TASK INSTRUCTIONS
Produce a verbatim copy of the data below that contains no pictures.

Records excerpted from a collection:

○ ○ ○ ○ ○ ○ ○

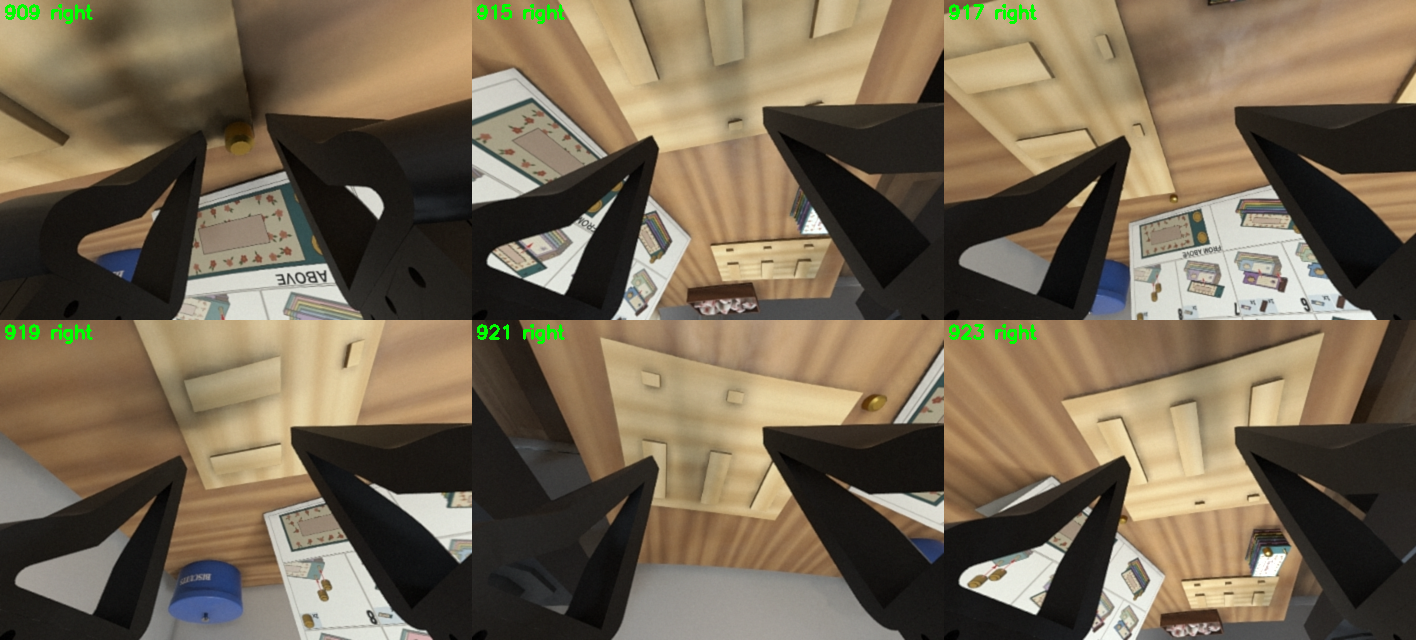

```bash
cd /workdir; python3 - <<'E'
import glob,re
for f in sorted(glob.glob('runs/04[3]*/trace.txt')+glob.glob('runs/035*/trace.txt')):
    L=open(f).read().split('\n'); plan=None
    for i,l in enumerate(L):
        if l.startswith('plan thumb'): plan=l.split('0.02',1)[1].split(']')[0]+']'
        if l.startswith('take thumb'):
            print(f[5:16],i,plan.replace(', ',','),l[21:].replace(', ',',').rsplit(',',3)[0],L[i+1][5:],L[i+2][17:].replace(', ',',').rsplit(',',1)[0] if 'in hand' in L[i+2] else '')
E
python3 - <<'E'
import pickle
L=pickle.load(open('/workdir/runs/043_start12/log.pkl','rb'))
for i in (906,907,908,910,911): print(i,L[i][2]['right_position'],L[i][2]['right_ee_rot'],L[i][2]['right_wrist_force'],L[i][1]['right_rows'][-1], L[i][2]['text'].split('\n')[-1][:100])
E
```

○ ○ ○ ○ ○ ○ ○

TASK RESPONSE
```bash
cd /workdir; python3 - <<'E'
import glob,re
for f in sorted(glob.glob('runs/04[3]*/trace.txt')+glob.glob('runs/035*/trace.txt')):
    L=open(f).read().split('\n'); plan=None
    for i,l in enumerate(L):
        if l.startswith('plan thumb'): plan=l.split('0.02',1)[1].split(']')[0]+']'
        if l.startswith('take thumb'):
            print(f[5:16],i,plan.replace(', ',','),l[21:].replace(', ',',').rsplit(',',3)[0],L[i+1][5:],L[i+2][17:].replace(', ',',').rsplit(',',1)[0] if 'in hand' in L[i+2] else '')
E
python3 - <<'E'
import pickle
L=pickle.load(open('/workdir/runs/043_start12/log.pkl','rb'))
for i in (906,907,908,910,911): print(i,L[i][2]['right_position'],L[i][2]['right_ee_rot'],L[i][2]['right_wrist_force'],L[i][1]['right_rows'][-1], L[i][2]['text'].split('\n')[-1][:100])
E
```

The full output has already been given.